In quella che si è configurata come la prima causa al mondo intentata da degli azionisti contro una multinazionale, l’organizzazione ClientEarth, appoggiata da diversi investitori istituzionali, ha denunciato la compagnia olandese Shell per “non aver gestito i rischi materiali e prevedibili posti all’azienda dal cambiamento climatico”. ClientEarth sta così portando in tribunale gli 11 direttori del colosso petrolifero sulla base del fatto che quest’ultimo non sarebbe stato in grado di tutelare gli interessi legali dei suoi azionisti (tra cui la stessa organizzazione). In particolare, le accuse riguardano l’obiettivo di Shell di dimezzare le proprie emissioni entro il 2030. Obiettivo che interesserebbe appena il 10% delle emissioni totali della compagnia quando, invece, una corte olandese ha già stabilito che la Shell dovrà tagliare i suoi gas serra di almeno il 45% entro fine decennio.
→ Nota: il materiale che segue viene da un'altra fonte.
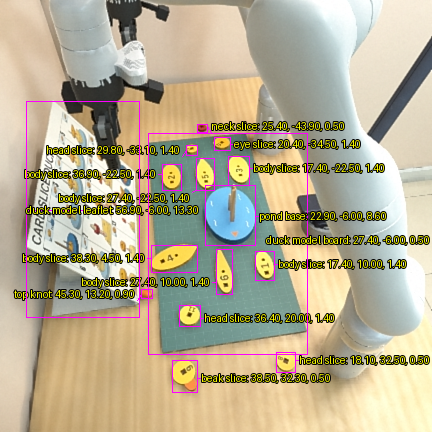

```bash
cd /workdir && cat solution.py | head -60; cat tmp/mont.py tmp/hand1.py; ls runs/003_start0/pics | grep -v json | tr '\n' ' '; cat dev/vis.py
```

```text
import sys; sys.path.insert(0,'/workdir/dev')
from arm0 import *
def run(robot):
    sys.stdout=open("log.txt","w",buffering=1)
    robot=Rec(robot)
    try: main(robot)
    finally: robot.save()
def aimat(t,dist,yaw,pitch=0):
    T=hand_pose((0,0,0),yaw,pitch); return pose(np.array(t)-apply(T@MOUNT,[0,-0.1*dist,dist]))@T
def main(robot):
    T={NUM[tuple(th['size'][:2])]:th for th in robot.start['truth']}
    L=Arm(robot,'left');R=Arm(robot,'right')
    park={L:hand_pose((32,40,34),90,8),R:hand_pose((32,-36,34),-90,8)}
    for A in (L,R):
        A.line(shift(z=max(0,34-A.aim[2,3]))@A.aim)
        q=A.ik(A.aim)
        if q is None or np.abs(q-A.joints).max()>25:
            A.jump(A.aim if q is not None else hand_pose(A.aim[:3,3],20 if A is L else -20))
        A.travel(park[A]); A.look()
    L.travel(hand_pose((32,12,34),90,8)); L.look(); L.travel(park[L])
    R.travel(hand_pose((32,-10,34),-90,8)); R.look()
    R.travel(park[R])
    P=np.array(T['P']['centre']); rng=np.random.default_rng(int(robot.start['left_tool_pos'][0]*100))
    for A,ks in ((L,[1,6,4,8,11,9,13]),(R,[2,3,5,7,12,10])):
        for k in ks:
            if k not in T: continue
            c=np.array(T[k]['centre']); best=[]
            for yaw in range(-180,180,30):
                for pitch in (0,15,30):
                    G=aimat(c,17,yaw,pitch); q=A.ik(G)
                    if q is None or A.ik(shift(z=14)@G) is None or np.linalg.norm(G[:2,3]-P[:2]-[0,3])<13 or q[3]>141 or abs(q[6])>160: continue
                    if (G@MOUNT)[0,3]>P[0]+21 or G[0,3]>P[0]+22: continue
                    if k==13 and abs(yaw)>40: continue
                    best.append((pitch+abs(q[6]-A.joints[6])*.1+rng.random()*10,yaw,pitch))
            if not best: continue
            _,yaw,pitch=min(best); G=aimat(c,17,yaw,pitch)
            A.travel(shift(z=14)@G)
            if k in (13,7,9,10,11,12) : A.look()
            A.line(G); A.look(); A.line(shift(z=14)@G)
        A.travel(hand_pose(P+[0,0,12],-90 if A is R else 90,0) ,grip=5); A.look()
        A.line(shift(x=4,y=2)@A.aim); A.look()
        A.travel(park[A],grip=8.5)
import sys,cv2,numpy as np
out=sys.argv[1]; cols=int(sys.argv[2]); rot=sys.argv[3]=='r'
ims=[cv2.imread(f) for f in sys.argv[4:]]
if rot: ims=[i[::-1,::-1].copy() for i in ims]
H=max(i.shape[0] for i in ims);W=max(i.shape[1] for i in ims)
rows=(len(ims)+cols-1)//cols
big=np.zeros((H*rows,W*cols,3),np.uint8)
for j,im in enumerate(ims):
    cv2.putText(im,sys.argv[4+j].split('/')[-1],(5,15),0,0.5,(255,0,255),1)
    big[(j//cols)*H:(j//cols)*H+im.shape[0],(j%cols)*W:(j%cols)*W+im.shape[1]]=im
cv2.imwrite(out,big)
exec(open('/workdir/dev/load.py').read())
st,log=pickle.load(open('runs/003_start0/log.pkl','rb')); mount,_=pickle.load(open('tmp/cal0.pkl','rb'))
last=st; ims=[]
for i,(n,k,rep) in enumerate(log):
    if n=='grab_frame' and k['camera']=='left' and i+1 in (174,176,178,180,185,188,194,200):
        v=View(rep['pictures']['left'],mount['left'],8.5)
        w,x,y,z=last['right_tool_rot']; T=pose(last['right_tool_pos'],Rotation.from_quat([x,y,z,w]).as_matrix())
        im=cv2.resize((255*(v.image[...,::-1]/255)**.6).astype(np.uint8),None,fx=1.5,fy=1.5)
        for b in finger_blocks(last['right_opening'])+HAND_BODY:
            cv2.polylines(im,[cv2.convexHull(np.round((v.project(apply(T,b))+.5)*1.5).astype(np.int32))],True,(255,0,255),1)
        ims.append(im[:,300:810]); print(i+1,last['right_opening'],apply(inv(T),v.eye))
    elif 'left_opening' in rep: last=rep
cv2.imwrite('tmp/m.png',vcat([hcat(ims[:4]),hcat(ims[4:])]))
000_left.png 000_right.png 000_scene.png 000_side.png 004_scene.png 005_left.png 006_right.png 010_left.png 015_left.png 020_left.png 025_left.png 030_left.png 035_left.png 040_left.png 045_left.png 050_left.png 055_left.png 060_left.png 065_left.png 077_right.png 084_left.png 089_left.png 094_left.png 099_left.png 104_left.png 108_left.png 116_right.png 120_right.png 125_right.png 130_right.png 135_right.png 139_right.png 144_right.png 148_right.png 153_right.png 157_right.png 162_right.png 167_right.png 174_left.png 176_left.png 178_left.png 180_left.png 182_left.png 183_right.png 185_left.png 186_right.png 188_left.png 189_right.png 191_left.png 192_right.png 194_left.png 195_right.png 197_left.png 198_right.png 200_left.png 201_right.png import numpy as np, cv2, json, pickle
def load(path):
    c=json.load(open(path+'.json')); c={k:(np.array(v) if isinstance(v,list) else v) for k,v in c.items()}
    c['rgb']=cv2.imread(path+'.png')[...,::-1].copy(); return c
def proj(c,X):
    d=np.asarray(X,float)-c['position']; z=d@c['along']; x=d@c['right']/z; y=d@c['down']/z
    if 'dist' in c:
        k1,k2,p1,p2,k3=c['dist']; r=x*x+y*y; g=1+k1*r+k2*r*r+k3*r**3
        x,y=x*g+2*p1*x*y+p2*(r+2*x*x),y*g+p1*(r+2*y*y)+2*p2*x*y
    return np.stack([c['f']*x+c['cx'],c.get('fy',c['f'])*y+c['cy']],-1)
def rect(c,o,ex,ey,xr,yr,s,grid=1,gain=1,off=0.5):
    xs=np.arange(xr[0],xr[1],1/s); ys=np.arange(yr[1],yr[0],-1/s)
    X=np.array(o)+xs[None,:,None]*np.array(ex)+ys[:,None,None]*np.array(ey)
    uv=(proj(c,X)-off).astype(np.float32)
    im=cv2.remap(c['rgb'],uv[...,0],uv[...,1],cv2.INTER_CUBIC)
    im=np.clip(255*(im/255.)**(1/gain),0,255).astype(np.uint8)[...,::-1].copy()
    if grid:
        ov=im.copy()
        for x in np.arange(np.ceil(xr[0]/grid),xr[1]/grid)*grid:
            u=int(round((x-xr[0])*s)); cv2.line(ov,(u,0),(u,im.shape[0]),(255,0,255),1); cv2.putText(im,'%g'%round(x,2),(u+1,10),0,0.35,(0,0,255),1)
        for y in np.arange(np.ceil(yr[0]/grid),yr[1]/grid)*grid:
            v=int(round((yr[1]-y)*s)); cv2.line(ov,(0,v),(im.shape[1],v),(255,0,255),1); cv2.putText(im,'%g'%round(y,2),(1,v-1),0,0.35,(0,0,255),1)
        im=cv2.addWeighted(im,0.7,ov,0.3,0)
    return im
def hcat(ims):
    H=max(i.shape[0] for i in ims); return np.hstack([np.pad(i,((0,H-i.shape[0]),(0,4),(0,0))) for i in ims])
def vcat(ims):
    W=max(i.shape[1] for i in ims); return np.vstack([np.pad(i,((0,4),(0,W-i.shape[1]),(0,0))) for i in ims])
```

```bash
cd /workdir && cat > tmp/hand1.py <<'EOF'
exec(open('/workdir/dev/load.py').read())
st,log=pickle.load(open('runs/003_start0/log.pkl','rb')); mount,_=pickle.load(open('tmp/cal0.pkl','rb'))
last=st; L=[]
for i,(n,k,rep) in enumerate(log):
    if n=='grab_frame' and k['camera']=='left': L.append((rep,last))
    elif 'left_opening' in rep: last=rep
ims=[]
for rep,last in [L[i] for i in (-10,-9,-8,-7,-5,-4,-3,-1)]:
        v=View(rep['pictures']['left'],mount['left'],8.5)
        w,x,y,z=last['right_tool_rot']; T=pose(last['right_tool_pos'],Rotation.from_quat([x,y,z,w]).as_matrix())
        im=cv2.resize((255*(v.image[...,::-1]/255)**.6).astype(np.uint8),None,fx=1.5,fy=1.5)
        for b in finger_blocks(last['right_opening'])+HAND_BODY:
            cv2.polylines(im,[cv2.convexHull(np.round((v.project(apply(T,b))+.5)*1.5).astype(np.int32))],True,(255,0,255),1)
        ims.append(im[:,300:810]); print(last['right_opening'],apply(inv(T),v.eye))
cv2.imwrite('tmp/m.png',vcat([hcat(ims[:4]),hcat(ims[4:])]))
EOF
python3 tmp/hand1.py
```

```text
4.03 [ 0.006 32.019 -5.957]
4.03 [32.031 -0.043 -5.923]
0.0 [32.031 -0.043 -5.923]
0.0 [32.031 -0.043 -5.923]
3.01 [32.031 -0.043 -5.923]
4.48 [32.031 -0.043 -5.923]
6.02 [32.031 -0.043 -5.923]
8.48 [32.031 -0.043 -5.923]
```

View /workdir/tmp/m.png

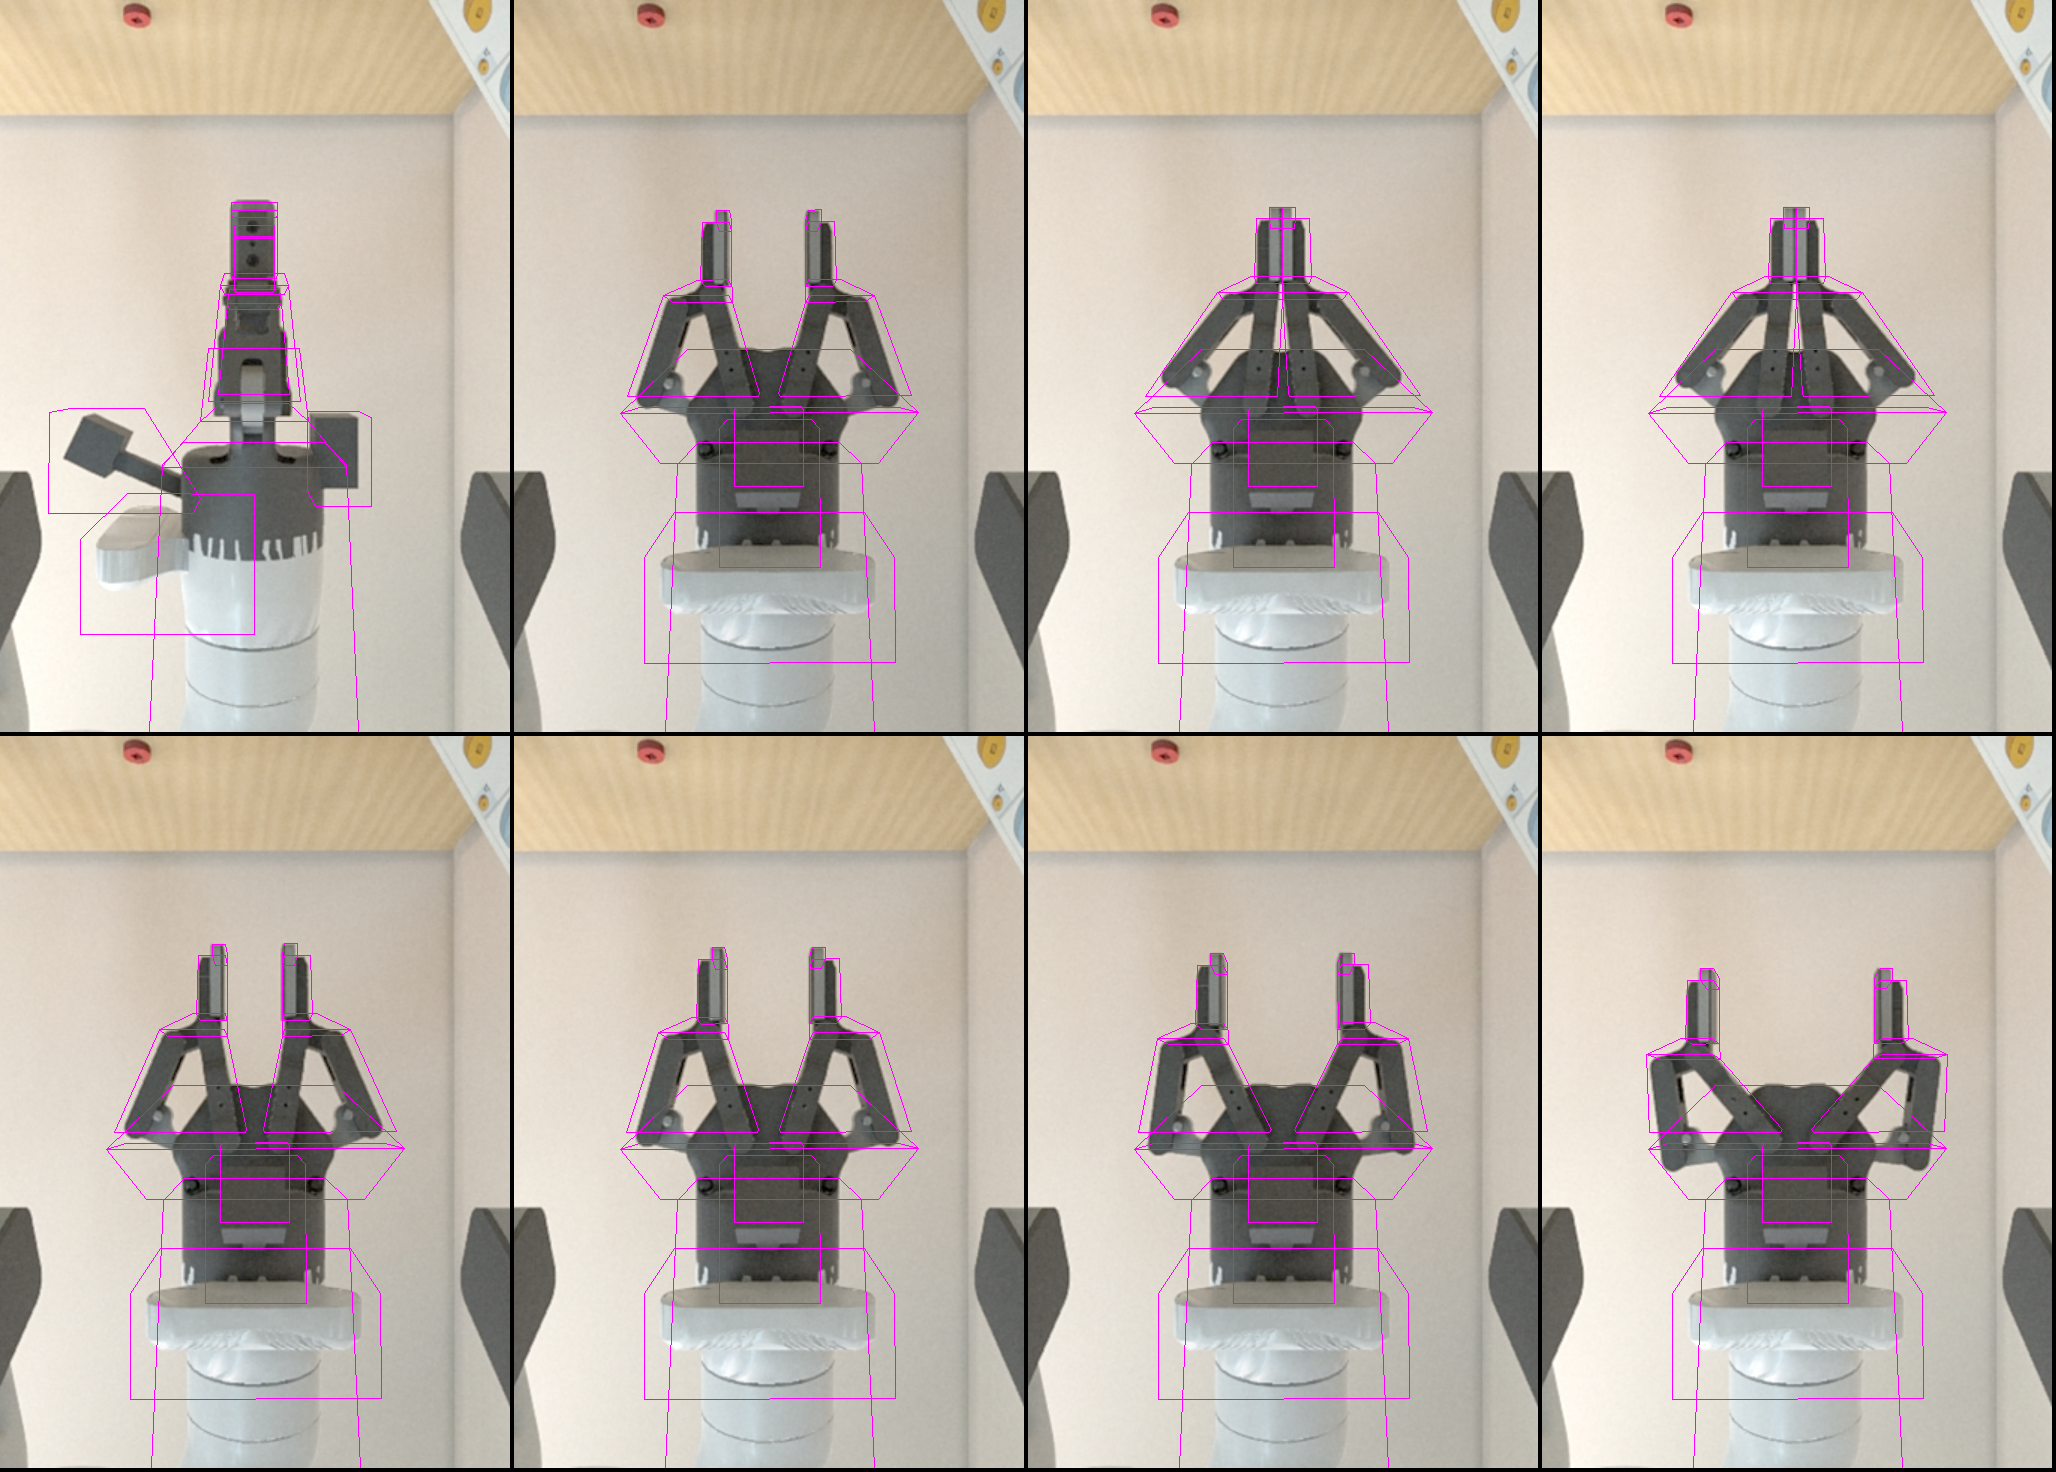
Gli obiettivi climatici della compagnia, a conti fatti, porterebbero ad un realistico calo nel rilascio di anidride carbonica di appena il 5%. Percentuale del tutto insufficiente affinché il colosso possa dichiarare di impegnarsi in termini di transizione, ma anche illegale. Questo perché, come anticipato, nel 2021 il Tribunale de L’Aia ha imposto alla compagnia obiettivi vincolanti ben più ambiziosi. Si è trattato del primo grande processo di giustizia climatica conclusosi con la vittoria degli attivisti, alla cui sentenza l’ONG ClientEarth si sta ora appellando. «Per garantire che l’azienda rimanga competitiva nei mercati energetici del futuro, dato che i Paesi e i clienti di tutto il mondo scelgono un’energia più economica e pulita, Shell deve abbandonare i combustibili fossili per adottare un modello commerciale alternativo», ha spiegato ClientEarth nei giorni in cui ha avanzato la causa al cospetto dell’Alta Corte dell’Inghilterra e del Galles.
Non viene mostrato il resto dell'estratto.